Children and Young Persons Amendment

While I note and support the government’s intention to protect the safety and well-being of children and young persons, I have several concerns about the Bill.

Effect on Poor Families

Are poor families at greater risk of being broken up under this Bill?
Clause 5 amends S 4 regarding situations when a child is considered in need of care and protection.

The amendment will introduce into S 4(c) a new category of families where the authorities may consider removing the child from his parents. This scenario is where the parent is unable to provide the child with adequate food, clothing, medical aid, lodging, care or other necessities of life, even though the parent’s failure has not been wilful or unreasonable.

This new scenario is quite different from the existing scenarios of children being taken into care, where the parent is usually blameworthy in some way. An inability to provide one’s family with adequate food or lodging could result simply from reasons like poverty or lack of employment prospects. This amendment potentially puts poor families at risk of being broken up and their children fostered out or institutionalized, simply because they are poor.

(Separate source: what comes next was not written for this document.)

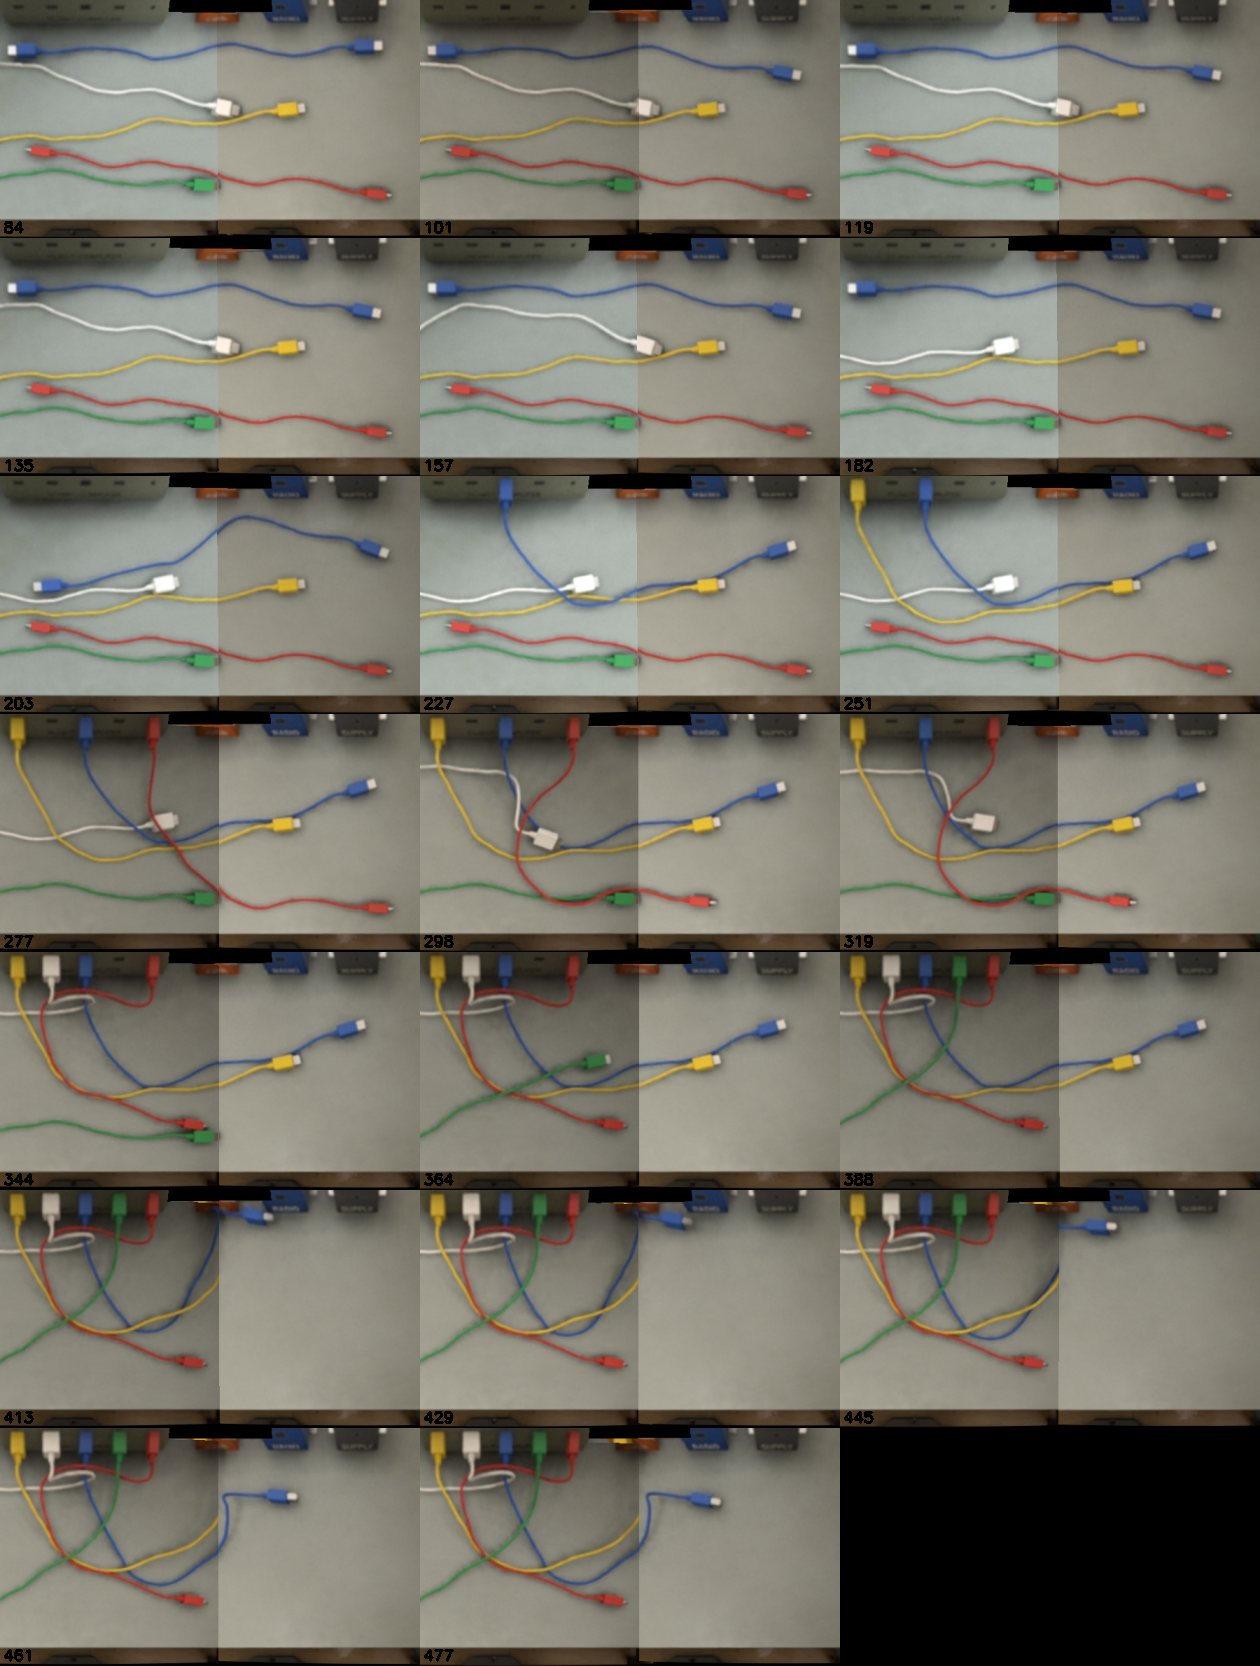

To take a child out of his own family to grow up raised by strangers or institutions is a drastic step which would change lives forever.

If the parents are found to have a good relationship with the child, should the government not instead support the family while keeping them intact? If the parents cannot provide adequately due to poor resources, isn’t it the government duty to provide or mobilise resources to assist the family in food, medical aid and lodging?

Voluntary Care Arrangements

Next, Clause 22 introduces a new S 48A about voluntary care arrangements. Such arrangements enable the Director of Social Welfare to have a child placed into a care arrangement so long as the parents consent. There would be no need to seek the approval of the Juvenile Court in such voluntary cases.

I note that there is some concern among welfare workers about the lack of court over-sight in voluntary arrangements. It was pointed out during the public consultation on the Bill that even when people act in good faith, there is a danger of over-reaction resulting in false positives i.e. children assessed to be in need of care and protection when they were not. It was recommended that court over-sight should be an integral part of all such care and protection arrangements, including voluntary arrangements, to give further assurance that the child’s welfare has been thoroughly considered. This appears to be sound recommendation, but is not in the Bill.

It is likely that the sort of parents who would be asked to agree to voluntary care arrangements would be facing other struggles in life and may not have the luxury of legal advice. We should therefore be more vigilant to guard against a situation when parents perceive that they have no choice but to agree to care arrangements suggested by the Director. Why not provide for court oversight even for voluntary arrangements, to make the process more rigorous?

Due Process for Parents at Juvenile Court

Clause 23 amends S 49 on the Juvenile Court’s powers in care and protection. The Court’s powers include power to order that the child be removed from the parents’ care and placed in a foster home or an institution. While protecting the child is our concern, the process must also be fair.

Although the parents have a right to attend the hearing and to be heard under S 49(3), it is not spelt out that they are entitled to see and challenge the report put up by MCYS to the Court. In the recent case of ABV and Another v Child Protector [2009] SGJC 4, the parents appealed to the High Court from a Juvenile Court order placing their child into care. The High Court disapproved of the government practice then of not providing the parents with the case information given to the Court. In answer to my Parliamentary question subsequently, the Minister indicated that MCYS would henceforth provide information or leave it to the Court to direct them.

While I note that the Ministry has heeded the Court’s opinion, why is there no provision in this Bill to ensure that parents are duly informed of the case which MCYS is presenting against them?

On a related point, under S 49, the Court can order a child or young person, or his parent or guardian, to undergo medical and psychological assessments which outcome must be reported to the Court. S 49(7) is being amended to say that a copy of this assessment must now be given to the protector as well, but it is not mentioned that a copy must also be given to the parent or guardian. What is being practiced? If a parent or guardian is not being given a copy, this seems to be high-handed, especially since under the section, the parent is supposed to pay for the assessments!

Under the current S 49, one of the options the Court has in care and protection cases is to require the parents to enter a bond to exercise proper care and guardianship over the child. This Bill introduces a new subsection (11) where if the parents fail to enter the bond in time, they will be guilty of an offence and liable to fine up to $2,000. Will this help or hurt the distressed families?

Homes for Children and Young Persons

Finally, I wish to make a general comment about Homes for children and young persons.
I note that under the existing arrangements, the same institution culd be gazetted for a variety of purposes under the CYPA. For instance, the Singapore Girls Home is a place of safety, an approved home, an approved school, and a place of detention. Is it right for us to put all these different children with different needs in the same institution? The children in need of care and protection have been removed from their parents to be placed in a place of safety – should we not separate them from those who have committed offences?